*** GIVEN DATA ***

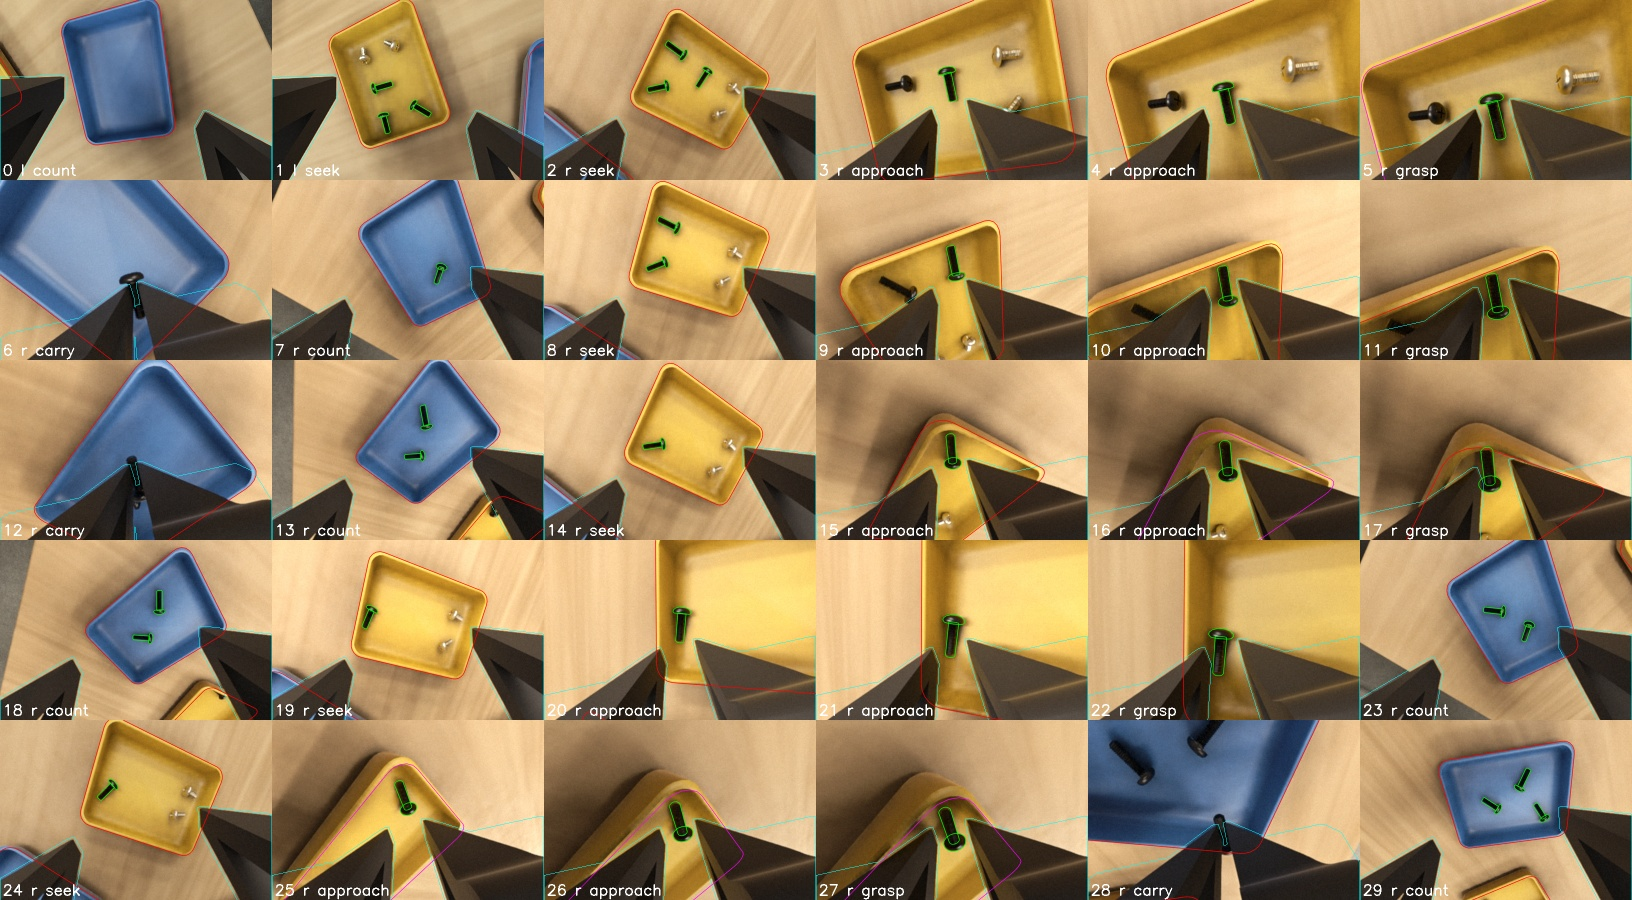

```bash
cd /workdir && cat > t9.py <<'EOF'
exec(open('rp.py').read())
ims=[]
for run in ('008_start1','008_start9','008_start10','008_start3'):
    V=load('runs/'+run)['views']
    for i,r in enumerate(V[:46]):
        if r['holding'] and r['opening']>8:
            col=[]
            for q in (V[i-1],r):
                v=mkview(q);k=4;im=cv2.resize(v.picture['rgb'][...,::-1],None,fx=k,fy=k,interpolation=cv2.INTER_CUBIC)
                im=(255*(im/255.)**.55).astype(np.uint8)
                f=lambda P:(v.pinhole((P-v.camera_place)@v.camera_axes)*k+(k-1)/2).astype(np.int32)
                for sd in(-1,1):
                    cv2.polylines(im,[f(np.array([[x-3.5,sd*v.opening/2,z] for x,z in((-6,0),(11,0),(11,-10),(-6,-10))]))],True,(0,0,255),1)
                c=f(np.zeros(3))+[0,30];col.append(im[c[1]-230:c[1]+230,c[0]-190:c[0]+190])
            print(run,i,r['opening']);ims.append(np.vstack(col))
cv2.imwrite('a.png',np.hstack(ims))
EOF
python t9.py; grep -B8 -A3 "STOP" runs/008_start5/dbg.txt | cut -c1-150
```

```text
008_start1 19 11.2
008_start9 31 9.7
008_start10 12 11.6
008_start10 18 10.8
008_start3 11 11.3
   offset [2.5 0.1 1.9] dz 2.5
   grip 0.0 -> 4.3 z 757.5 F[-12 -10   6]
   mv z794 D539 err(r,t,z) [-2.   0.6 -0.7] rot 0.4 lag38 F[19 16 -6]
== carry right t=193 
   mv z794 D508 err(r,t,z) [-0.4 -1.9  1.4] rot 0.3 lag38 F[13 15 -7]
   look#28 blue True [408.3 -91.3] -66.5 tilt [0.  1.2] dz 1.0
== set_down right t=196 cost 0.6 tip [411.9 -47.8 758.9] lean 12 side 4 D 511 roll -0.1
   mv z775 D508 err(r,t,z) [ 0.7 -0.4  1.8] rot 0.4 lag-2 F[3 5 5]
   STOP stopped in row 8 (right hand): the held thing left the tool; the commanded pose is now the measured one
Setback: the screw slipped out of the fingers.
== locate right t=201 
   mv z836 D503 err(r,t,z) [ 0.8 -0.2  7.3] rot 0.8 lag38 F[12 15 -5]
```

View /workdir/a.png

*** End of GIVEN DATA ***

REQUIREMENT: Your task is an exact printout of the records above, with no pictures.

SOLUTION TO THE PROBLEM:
```bash
cd /workdir && cat > t9.py <<'EOF'
exec(open('rp.py').read())
ims=[]
for run in ('008_start1','008_start9','008_start10','008_start3'):
    V=load('runs/'+run)['views']
    for i,r in enumerate(V[:46]):
        if r['holding'] and r['opening']>8:
            col=[]
            for q in (V[i-1],r):
                v=mkview(q);k=4;im=cv2.resize(v.picture['rgb'][...,::-1],None,fx=k,fy=k,interpolation=cv2.INTER_CUBIC)
                im=(255*(im/255.)**.55).astype(np.uint8)
                f=lambda P:(v.pinhole((P-v.camera_place)@v.camera_axes)*k+(k-1)/2).astype(np.int32)
                for sd in(-1,1):
                    cv2.polylines(im,[f(np.array([[x-3.5,sd*v.opening/2,z] for x,z in((-6,0),(11,0),(11,-10),(-6,-10))]))],True,(0,0,255),1)
                c=f(np.zeros(3))+[0,30];col.append(im[c[1]-230:c[1]+230,c[0]-190:c[0]+190])
            print(run,i,r['opening']);ims.append(np.vstack(col))
cv2.imwrite('a.png',np.hstack(ims))
EOF
python t9.py; grep -B8 -A3 "STOP" runs/008_start5/dbg.txt | cut -c1-150
```

```text
008_start1 19 11.2
008_start9 31 9.7
008_start10 12 11.6
008_start10 18 10.8
008_start3 11 11.3
   offset [2.5 0.1 1.9] dz 2.5
   grip 0.0 -> 4.3 z 757.5 F[-12 -10   6]
   mv z794 D539 err(r,t,z) [-2.   0.6 -0.7] rot 0.4 lag38 F[19 16 -6]
== carry right t=193 
   mv z794 D508 err(r,t,z) [-0.4 -1.9  1.4] rot 0.3 lag38 F[13 15 -7]
   look#28 blue True [408.3 -91.3] -66.5 tilt [0.  1.2] dz 1.0
== set_down right t=196 cost 0.6 tip [411.9 -47.8 758.9] lean 12 side 4 D 511 roll -0.1
   mv z775 D508 err(r,t,z) [ 0.7 -0.4  1.8] rot 0.4 lag-2 F[3 5 5]
   STOP stopped in row 8 (right hand): the held thing left the tool; the commanded pose is now the measured one
Setback: the screw slipped out of the fingers.
== locate right t=201 
   mv z836 D503 err(r,t,z) [ 0.8 -0.2  7.3] rot 0.8 lag38 F[12 15 -5]
```

View /workdir/a.png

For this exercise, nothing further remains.